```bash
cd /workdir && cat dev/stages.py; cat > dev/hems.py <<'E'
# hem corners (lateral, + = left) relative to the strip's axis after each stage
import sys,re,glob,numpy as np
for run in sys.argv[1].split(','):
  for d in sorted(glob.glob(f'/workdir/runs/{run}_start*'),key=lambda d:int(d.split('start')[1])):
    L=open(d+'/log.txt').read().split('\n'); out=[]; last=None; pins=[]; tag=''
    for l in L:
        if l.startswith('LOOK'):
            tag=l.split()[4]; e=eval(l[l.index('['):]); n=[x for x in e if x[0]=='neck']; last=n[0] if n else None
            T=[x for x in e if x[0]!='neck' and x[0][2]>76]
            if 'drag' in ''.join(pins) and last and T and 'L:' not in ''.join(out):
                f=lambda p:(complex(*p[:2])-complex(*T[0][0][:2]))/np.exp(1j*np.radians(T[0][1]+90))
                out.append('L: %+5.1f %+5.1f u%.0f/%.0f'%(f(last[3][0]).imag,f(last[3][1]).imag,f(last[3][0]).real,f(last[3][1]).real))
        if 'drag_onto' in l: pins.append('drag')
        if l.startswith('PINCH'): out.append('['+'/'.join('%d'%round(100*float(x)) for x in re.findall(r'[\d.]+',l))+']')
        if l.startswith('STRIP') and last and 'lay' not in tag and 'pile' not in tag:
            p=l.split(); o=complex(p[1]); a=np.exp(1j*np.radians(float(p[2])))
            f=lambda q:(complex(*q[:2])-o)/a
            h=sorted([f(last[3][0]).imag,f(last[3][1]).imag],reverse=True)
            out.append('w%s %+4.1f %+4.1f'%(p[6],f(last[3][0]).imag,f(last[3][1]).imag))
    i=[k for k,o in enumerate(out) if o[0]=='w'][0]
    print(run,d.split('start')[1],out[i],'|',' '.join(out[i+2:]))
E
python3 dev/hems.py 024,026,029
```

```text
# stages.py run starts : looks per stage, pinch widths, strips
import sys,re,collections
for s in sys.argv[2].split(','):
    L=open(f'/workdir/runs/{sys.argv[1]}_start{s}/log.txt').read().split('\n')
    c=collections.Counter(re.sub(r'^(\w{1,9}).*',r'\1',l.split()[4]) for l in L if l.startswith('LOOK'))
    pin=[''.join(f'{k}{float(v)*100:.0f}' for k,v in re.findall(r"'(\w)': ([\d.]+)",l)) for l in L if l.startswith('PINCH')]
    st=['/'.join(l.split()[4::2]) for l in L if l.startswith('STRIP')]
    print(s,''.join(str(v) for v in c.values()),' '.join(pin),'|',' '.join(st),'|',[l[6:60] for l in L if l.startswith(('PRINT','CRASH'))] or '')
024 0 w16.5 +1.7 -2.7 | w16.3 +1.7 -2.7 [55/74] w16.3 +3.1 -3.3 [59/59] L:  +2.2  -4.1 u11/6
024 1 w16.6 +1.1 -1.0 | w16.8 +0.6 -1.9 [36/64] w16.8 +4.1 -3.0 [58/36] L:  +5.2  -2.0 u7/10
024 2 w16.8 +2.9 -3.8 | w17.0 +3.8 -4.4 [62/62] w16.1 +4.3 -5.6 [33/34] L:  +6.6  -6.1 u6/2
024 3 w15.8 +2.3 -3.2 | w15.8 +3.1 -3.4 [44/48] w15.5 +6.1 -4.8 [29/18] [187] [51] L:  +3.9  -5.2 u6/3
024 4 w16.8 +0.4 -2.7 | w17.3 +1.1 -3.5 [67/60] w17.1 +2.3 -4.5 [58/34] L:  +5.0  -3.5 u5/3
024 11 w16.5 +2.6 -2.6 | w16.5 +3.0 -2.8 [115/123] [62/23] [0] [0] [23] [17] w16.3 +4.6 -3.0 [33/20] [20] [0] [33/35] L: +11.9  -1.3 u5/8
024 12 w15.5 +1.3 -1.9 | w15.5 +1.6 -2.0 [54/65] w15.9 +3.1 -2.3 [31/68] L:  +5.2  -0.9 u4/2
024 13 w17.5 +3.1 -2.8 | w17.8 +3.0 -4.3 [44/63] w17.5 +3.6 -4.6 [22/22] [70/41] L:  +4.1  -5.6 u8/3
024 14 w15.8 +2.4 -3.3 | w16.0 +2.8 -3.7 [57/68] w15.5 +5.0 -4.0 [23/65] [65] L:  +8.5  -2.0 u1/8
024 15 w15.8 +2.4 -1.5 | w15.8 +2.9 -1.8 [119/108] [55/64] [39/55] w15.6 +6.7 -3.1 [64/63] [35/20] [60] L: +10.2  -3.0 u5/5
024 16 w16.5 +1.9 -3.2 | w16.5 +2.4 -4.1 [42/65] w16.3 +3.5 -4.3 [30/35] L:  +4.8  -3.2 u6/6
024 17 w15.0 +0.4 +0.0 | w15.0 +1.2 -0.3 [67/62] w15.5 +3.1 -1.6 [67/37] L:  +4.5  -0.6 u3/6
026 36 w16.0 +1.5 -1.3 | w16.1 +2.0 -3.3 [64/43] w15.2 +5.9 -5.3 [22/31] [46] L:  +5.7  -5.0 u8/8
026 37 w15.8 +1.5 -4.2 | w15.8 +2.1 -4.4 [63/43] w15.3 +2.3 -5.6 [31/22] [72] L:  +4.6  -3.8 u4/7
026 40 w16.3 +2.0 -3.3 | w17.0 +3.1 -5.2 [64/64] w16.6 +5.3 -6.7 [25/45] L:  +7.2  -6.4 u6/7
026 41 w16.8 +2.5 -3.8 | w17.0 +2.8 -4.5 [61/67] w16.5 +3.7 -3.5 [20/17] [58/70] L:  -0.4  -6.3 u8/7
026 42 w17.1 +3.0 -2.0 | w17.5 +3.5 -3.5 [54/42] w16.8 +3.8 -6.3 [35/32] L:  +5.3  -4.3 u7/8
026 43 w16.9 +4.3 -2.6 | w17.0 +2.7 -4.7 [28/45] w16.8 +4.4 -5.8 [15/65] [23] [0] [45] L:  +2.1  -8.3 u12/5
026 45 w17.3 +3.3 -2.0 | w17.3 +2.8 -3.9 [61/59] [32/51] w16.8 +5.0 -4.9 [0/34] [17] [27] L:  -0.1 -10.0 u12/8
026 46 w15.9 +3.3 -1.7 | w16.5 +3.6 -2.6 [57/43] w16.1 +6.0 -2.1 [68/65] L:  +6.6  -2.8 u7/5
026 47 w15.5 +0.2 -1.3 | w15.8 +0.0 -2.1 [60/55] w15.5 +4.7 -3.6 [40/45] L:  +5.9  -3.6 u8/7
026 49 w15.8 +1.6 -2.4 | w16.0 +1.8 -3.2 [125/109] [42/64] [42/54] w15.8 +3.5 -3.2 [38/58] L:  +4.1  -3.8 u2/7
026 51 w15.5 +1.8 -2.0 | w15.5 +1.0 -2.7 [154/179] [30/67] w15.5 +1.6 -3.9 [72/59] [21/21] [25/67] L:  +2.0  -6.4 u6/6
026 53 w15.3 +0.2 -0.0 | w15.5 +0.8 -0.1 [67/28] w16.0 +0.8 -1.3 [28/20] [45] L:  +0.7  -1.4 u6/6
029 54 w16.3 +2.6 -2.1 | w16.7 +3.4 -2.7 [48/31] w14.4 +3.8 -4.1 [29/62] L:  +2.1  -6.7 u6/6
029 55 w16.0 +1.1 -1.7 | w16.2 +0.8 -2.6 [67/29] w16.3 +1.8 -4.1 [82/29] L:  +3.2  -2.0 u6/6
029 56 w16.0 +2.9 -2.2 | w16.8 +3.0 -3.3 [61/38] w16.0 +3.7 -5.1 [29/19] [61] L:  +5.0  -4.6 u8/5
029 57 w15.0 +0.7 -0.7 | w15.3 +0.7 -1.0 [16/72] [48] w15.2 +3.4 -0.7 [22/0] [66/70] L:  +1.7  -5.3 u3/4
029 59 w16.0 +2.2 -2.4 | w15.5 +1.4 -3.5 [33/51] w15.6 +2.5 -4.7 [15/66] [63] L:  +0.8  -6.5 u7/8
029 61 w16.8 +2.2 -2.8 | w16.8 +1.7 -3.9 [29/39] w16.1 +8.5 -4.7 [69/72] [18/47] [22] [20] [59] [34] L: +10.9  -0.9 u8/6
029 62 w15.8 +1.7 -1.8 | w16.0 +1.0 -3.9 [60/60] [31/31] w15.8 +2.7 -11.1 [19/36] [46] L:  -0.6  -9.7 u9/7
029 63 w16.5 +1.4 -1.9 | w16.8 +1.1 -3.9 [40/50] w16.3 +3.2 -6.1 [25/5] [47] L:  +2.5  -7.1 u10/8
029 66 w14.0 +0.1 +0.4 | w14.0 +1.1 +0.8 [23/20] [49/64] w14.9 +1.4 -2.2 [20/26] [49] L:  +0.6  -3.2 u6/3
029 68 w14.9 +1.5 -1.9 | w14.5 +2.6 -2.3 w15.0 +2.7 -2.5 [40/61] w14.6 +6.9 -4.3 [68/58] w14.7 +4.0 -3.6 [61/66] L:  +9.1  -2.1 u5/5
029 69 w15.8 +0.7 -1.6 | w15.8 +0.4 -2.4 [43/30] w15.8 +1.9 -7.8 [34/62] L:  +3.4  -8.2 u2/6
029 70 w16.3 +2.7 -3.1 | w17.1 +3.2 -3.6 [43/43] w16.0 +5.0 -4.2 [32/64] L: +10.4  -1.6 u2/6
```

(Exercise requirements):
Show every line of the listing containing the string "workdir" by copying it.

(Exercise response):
cd /workdir && cat dev/stages.py; cat > dev/hems.py <<'E'
  for d in sorted(glob.glob(f'/workdir/runs/{run}_start*'),key=lambda d:int(d.split('start')[1])):
    L=open(f'/workdir/runs/{sys.argv[1]}_start{s}/log.txt').read().split('\n')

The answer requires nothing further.